One of the big differences of surgical versus organic menopause is the suddenness of the onset of menopause. Within 24 hours of surgery oestrogen levels plummet. There is no slow ratcheting down, as once the ovaries are gone, our body’s capacity to produce oestrogen is radically reduced. Although the adrenals and fat tissue will continue to produce small amounts of oestrogen these levels are fairly minimal. The levels of testosterone and progesterone also plummet. So the symptoms associated with menopause may come on more quickly and with a higher intensity than with a natural menopause – and I was told that my symptoms could be severe. But I have found that by framing my menopause as a sacred rite of passage, as an opportunity for huge growth, has meant that whatever I am experiencing, is okay.
You may no longer have the “high” of ovulation, you may not have the same hormones stimulating you that way, but there is a steadier energy on the other side of the peri/menopause dance. And what a dance it is! I am still dancing though this initiation and despite the challenges (hot flushes, mood swings, vaginal dryness to name a few) I am relishing this opportunity to step more fully into myself.
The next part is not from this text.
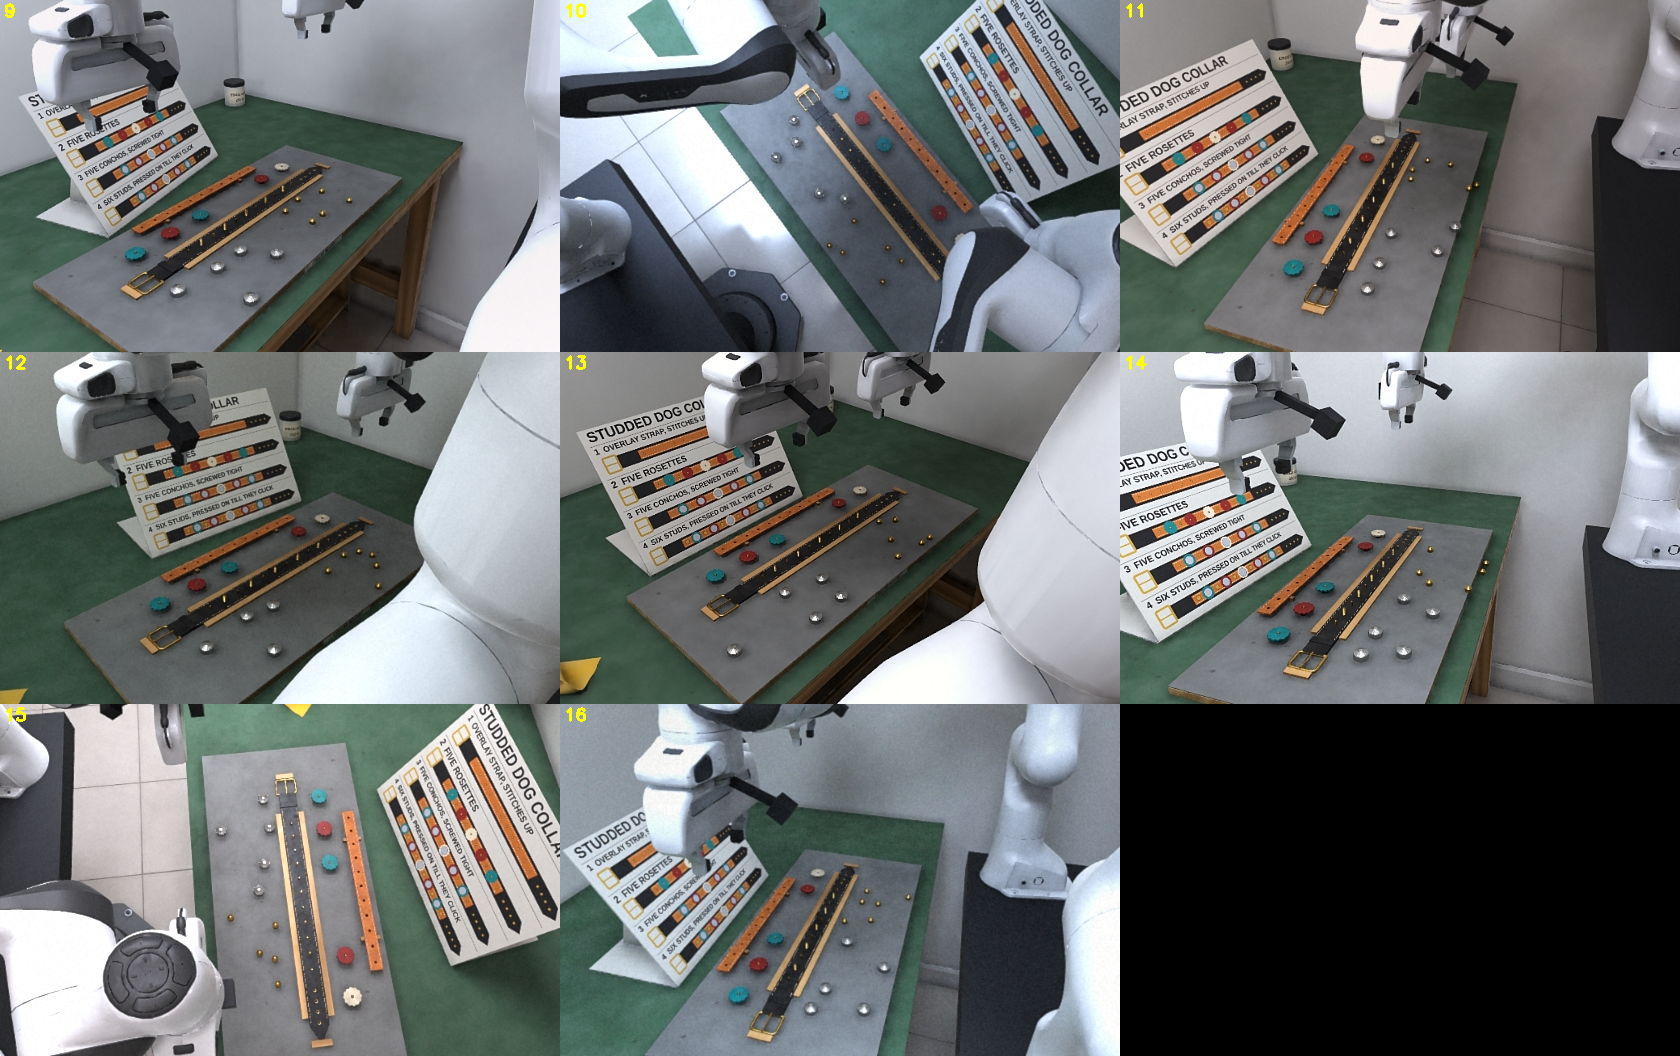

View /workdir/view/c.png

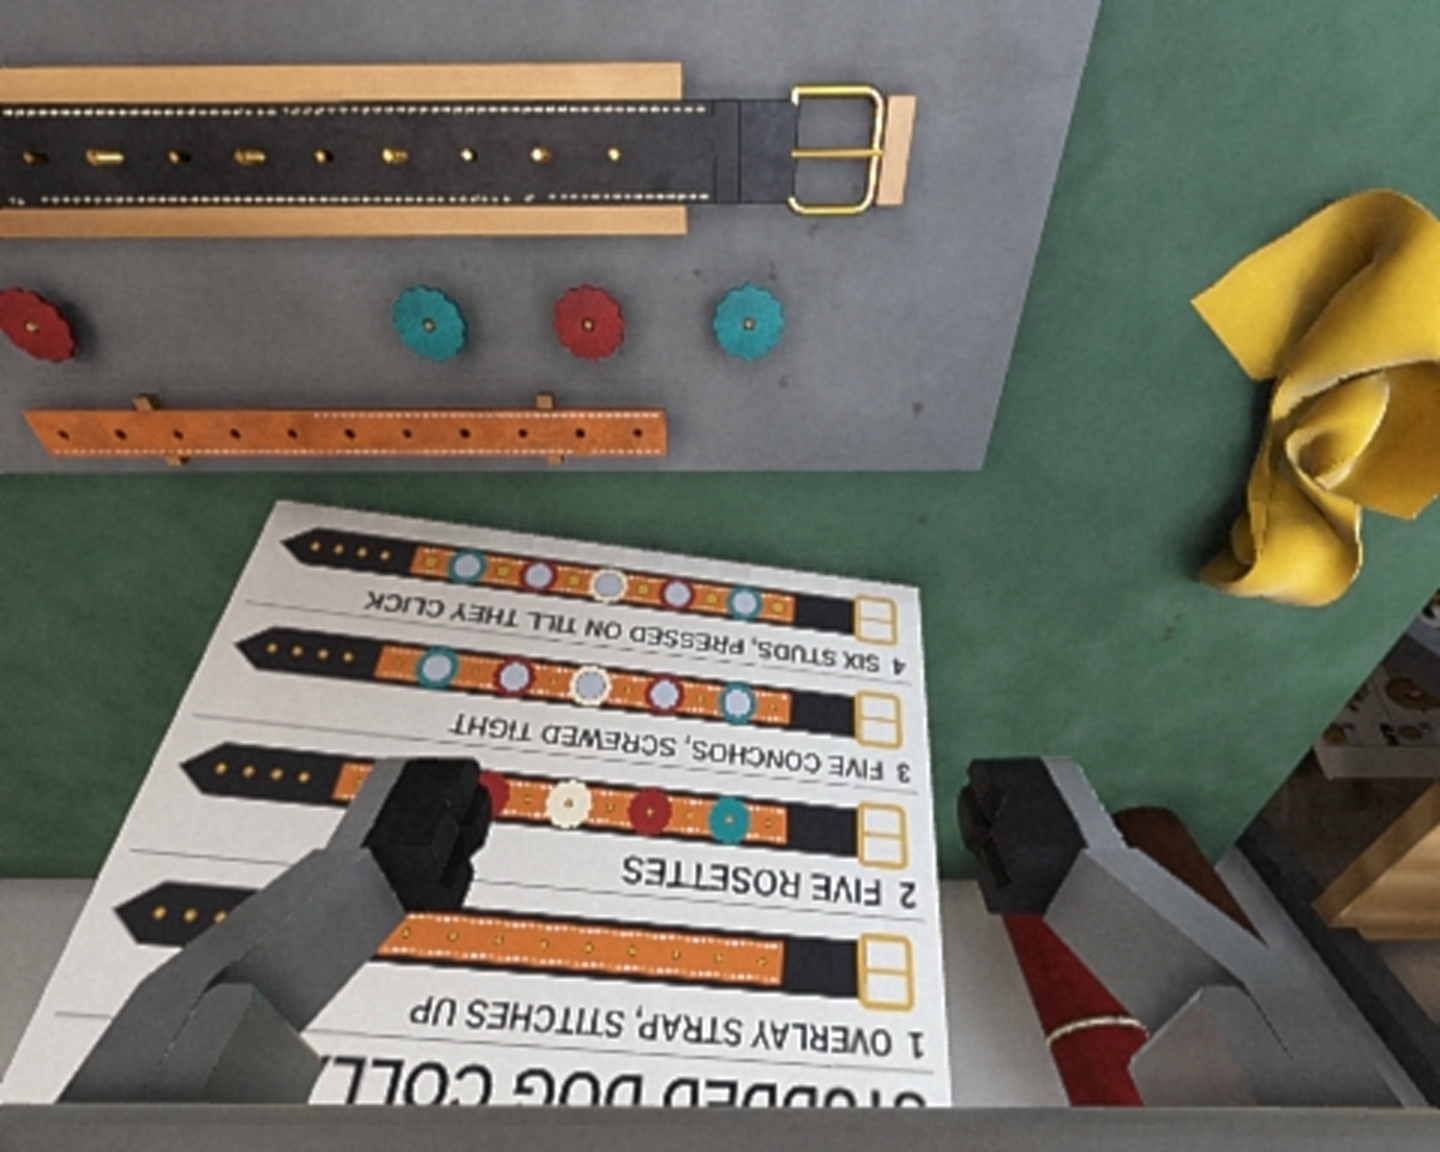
I see the post menopausal out there and I celebrate their wisdom. I honour their commitment to themselves and to the world. They know themselves, they meet themselves and others from this deep wellspring of knowing. There is no one else to do this journey work for me, there is no other me, and there is no other you. So celebrate your unique Menopause journey. Celebrate this dance with descent, welcoming the wisdom that comes.
Sarah Miller is a Teacher of the Four Seasons Journey and MoonSong (Menstrual Wellness) Workshop for the School of Shamanic Womancraft. She is also the founder of Embodiments Dance, Drum, Circle and an emerging playwright. Through her work she aims to enable women's deep connection to self and to honour the wisdom and power of the moving body, and the earth.